A negra levanta a saia de cetim ou de algodão trançado, de soslaio o algoz admira, olha para as ancas, os peitos, a perfeição da cintura, ativa as narinas e sente o cheiro do pecado nas profundezas cerebrais. Nariz antenado no odor vindo da região pudenda, não resiste, ali dá-se início a mais um brasileiro mestiço, parte Alentejo e partes de Angola, Congo, Costa da Guiné, Costa do Ouro, Costa dos Escravos e do Benin. Sem o consentimento das matrizes, muitos brasileiros foram gerados à força, por parte do opressor.
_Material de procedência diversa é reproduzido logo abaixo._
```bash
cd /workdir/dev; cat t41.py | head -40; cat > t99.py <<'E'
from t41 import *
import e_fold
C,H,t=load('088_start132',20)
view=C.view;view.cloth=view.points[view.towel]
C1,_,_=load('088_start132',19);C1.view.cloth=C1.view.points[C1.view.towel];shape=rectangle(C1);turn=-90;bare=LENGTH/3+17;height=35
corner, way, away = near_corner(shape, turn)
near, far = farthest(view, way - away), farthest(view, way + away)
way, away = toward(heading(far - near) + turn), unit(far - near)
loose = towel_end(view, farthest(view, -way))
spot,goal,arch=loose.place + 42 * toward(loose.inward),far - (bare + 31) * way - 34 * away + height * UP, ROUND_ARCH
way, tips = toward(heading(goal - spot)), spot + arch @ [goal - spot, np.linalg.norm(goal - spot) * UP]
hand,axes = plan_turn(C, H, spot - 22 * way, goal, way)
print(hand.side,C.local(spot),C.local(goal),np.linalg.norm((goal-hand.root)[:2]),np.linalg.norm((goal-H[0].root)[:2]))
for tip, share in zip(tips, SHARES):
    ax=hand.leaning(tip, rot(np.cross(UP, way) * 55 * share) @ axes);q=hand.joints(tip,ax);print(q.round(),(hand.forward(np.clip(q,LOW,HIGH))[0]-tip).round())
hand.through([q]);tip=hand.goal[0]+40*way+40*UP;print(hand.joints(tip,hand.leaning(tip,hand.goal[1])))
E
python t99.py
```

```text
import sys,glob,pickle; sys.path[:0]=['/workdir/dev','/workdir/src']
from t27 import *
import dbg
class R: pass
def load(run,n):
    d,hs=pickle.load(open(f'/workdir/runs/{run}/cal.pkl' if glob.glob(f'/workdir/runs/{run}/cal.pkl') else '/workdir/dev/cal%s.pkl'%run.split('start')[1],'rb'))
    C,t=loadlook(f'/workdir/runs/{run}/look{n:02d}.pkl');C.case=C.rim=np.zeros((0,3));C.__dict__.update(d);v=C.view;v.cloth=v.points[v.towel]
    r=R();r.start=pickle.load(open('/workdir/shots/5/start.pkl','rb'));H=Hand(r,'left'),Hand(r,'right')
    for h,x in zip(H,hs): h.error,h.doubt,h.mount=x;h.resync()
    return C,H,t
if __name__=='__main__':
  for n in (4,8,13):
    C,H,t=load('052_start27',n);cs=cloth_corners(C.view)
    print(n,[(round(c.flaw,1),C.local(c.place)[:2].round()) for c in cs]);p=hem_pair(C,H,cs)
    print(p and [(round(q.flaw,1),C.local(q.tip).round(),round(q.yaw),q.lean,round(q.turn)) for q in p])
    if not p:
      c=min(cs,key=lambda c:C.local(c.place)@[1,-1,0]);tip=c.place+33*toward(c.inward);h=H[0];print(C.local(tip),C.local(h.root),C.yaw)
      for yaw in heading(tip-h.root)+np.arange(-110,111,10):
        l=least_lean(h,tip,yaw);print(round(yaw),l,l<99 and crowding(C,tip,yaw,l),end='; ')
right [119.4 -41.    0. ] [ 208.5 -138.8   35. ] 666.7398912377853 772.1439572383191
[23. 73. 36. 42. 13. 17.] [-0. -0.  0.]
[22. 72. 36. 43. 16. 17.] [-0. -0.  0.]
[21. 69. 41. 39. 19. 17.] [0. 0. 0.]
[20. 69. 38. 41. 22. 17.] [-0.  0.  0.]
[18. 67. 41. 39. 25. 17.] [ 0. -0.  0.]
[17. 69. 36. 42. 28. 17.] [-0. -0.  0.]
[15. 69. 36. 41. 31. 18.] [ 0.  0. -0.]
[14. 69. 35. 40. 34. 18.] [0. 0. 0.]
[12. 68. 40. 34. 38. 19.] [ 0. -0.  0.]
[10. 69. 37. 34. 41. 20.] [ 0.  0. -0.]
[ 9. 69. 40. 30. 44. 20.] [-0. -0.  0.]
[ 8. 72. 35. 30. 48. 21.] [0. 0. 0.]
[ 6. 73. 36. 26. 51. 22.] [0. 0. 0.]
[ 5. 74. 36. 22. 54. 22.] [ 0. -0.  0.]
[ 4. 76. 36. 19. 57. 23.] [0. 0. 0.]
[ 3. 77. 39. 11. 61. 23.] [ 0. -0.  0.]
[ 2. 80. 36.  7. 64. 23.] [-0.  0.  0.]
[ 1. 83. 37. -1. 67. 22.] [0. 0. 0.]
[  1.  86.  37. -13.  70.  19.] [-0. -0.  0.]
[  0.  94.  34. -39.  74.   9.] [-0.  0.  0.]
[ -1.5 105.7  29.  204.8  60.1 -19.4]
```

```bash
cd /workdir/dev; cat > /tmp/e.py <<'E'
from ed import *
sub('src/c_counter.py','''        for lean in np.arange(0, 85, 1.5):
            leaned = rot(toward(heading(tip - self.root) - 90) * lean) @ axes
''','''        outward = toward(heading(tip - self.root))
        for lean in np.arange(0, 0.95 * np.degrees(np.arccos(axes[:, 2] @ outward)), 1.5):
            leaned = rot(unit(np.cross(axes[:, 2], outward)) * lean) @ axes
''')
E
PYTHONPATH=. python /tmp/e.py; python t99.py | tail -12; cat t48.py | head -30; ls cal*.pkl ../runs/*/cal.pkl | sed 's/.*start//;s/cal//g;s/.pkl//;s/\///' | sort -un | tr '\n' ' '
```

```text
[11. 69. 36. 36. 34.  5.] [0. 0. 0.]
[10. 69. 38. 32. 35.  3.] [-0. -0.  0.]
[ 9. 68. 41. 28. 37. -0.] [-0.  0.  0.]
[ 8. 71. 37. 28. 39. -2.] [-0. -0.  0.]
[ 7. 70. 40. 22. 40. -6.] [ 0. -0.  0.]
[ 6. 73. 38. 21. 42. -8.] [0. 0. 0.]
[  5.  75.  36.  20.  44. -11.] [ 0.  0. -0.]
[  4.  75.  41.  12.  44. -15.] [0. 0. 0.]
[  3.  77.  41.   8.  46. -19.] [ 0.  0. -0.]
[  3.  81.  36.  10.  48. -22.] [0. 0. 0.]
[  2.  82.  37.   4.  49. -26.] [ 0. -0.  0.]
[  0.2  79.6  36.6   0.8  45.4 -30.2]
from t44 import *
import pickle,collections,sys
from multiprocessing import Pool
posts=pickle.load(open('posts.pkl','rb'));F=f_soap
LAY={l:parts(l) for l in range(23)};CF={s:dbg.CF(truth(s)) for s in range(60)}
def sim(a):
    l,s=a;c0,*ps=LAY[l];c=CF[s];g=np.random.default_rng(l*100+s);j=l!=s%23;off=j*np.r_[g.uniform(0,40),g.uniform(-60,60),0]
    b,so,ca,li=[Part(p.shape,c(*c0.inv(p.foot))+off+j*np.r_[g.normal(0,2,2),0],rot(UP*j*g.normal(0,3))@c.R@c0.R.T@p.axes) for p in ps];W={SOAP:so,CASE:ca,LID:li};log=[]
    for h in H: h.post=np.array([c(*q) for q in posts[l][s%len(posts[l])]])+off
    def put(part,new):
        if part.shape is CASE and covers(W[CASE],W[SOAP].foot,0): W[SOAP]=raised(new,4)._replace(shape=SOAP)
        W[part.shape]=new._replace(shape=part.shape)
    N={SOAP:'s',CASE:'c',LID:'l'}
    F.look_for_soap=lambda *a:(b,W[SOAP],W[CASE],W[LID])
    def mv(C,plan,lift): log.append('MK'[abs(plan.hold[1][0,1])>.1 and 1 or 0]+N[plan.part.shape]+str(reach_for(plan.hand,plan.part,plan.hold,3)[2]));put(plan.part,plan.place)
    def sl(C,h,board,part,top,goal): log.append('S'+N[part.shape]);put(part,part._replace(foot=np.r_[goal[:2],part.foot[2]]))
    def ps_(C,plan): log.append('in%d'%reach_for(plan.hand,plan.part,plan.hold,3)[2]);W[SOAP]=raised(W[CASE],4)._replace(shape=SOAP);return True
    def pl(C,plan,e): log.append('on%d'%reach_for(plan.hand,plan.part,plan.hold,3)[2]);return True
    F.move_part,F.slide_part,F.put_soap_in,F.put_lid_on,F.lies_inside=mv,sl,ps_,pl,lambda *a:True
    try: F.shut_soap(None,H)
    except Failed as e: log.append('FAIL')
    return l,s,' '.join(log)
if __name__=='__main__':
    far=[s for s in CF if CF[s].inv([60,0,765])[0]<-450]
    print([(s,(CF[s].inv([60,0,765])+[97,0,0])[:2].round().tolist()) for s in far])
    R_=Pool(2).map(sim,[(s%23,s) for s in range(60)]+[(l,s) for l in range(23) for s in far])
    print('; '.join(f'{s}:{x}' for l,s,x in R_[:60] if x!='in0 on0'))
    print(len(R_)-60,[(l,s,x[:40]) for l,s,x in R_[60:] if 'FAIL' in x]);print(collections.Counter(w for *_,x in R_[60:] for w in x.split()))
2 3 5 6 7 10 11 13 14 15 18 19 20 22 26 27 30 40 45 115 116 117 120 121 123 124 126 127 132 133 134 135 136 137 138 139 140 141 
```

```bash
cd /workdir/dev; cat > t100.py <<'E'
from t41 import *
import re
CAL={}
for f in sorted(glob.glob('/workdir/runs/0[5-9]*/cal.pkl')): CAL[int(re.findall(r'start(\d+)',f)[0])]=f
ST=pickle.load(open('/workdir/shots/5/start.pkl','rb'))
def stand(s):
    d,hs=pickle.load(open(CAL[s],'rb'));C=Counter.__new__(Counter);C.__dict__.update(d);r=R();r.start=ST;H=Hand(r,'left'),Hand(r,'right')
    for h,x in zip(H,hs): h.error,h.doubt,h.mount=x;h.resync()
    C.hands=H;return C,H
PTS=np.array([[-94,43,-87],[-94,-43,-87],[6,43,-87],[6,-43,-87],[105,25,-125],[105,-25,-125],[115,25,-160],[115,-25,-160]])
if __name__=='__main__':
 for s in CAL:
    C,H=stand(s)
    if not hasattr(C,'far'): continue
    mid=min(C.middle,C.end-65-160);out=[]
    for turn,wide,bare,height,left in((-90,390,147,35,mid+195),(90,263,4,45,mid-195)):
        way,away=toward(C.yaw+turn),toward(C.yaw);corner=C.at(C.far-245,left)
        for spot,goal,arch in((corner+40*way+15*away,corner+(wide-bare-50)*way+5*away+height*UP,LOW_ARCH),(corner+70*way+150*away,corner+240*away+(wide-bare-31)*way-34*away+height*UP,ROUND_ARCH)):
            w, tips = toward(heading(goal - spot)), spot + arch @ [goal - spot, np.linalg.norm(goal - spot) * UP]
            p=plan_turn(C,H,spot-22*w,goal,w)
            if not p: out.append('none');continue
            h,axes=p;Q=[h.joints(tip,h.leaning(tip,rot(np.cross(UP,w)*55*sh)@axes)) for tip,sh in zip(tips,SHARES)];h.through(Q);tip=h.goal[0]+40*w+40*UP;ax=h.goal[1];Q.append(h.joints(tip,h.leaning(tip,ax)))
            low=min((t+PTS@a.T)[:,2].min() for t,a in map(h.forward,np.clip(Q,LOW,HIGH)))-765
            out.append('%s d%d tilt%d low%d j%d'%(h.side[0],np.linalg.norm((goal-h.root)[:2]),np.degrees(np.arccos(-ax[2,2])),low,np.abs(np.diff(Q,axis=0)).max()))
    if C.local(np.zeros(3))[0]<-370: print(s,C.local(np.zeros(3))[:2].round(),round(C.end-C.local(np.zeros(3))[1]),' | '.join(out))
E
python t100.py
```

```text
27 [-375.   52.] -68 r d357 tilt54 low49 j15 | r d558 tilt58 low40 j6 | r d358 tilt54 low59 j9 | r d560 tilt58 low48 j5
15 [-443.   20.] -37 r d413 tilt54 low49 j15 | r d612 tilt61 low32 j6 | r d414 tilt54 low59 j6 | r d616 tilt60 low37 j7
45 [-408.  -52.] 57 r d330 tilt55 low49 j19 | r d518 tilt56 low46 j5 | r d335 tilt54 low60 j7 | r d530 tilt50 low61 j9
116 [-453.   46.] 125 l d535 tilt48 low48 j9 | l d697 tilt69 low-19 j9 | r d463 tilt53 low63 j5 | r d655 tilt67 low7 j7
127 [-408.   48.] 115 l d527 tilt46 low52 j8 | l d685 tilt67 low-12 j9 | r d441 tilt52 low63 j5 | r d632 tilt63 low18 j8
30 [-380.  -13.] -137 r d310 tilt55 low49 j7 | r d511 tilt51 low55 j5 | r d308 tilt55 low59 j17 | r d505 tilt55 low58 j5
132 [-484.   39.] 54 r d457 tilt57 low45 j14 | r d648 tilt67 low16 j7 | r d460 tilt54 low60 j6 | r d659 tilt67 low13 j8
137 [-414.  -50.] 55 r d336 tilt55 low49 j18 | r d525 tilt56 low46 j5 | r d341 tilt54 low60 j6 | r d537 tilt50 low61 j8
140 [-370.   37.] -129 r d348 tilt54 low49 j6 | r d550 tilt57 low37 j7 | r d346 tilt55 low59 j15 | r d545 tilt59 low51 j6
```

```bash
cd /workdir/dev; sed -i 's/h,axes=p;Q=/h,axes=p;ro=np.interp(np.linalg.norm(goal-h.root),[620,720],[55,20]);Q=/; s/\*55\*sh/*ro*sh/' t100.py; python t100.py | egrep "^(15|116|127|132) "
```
Sob os chicotes nas senzalas, trabalhos árduos por mais de 18 horas ininterruptas, tambores a rufarem madrugadas a dentro, brigas, mortes e a mistura entre povos de três continentes, nascia o gigante Brasil, a mais miscigenada nação do mundo. Nascia um povo sem rumo e sem prumo, com raizes diferentes, sem língua e sem costumes, foi assim que nasceu o Brasil, uma nação plural e heterogênia, um povo com várias raízes, cuja raiz principal foi aos poucos fagocitada e oprimida pelas invasoras. Assim nasceu o Brasil e é por isso que o Brasil é assim, um país explorado desde a sua invasão.
Nação que, mesmo com esta mistura genética, alguns sentem-se superiores, "os originais" e multiplicam todos os tipos de preconceitos pela pele e ancestralidades, quando na verdade todos os ocupantes desta terra chamada Brasil, foram forjados no mesmo calderão em efervescência sexual.
Todos são brasileiros, não no caráter pejorativo de antigamente, que eram designados os cortadores do Pau Brasil para o deleite dos ocidendetais, e sim o Gentílico daqueles que nascem no Brasil, aqueles que geneticamente possuem os mesmos genes. O que muda é a dosagem, a interação e a distribuição nos cromossomos, num percentual de 0,004% do genoma humano apenas em relação ao cabelo e pele.
Conclui-se que, todas as raças são iguais, constituem a Raça Humana.